Now, let's take AT&T for example. It charges a scandalous 20 cents per SMS off-plan, or offers bundles of $10 for 1,000 and $20 for unlimited. The tipping point is very low -- just 50 messages per month, and you are better off on the bundle. It's clear that, for most iOS users, iMessage is going to cut back the number of messages they send and receive, by automatically routing any iOS-to-iOS messages through its special service.

The question is, how many people will still be using more than 50 SMSs a month -- i.e., will be sending more than 50 messages to or receiving messages from non-iOS users? My guess is this applies to most folks, so it doesn't make any sense to cancel their SMS plans. They may be sending and receiving fewer SMSs, but AT&T isn't going to care about that -- it only cares how much money people are paying, and they'll still be paying for the bundle.

Another problem with the perception that iMessage is an attack on the carriers for swingeing SMS fees: it hinges on the view that SMS is a huge profit center for carriers, which happens to be very US-centric. Here in the UK, for example, even cheap £15/$25 a month tariffs typically come with an unlimited SMS allowance. Similarly in France and Germany and, more generally, in all the European nations I checked. In fairness, however, I must concede that my New Zealand dwelling TUAW colleague Chris Rawson reports that carriers down under charge a fortune for SMS, so it's not quite a US-only problem.

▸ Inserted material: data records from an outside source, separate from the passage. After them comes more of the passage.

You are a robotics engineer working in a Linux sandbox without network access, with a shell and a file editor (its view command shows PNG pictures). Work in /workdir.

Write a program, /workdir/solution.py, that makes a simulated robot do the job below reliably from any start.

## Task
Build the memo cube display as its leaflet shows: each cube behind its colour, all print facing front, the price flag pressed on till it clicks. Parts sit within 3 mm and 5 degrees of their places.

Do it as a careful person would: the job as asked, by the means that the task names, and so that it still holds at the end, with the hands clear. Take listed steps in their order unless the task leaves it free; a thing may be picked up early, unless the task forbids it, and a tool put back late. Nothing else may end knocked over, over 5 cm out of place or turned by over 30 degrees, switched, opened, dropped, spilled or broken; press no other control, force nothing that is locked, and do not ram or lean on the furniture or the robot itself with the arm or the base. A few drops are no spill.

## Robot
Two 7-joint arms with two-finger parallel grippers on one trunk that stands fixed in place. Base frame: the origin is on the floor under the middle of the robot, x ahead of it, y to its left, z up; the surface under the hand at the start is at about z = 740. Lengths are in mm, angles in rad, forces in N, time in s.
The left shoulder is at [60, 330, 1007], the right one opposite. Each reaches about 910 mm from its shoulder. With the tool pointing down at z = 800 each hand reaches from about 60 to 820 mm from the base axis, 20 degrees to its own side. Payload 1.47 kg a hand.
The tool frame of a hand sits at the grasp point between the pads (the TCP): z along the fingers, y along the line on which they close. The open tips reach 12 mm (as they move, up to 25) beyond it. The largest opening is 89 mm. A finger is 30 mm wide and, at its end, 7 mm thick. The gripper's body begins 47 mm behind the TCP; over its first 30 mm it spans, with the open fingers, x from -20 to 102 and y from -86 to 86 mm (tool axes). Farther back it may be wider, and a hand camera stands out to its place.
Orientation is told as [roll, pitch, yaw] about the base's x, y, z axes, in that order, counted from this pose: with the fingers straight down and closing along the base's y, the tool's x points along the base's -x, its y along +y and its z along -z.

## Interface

Still, though, I don't particularly see this as a sneak attack on the carriers carried out on our behalf by Apple's public spirited ninja coders. I think it's more accurately characterized as Apple seeing a problem with SMS's crummy feature set and setting out, as it so often does, to fix the problem by building a better mousetrap. Any loss of carrier revenue from that is just collateral damage but not, I feel, likely to be serious -- and it's neatly counterbalanced by the aggressive online nature of iCloud encouraging people to upgrade their plans to larger bandwidth caps.

But! I could be wrong. So please, tell me, reader: will you be canceling your SMS plan when you get iMessage on your iOS devices?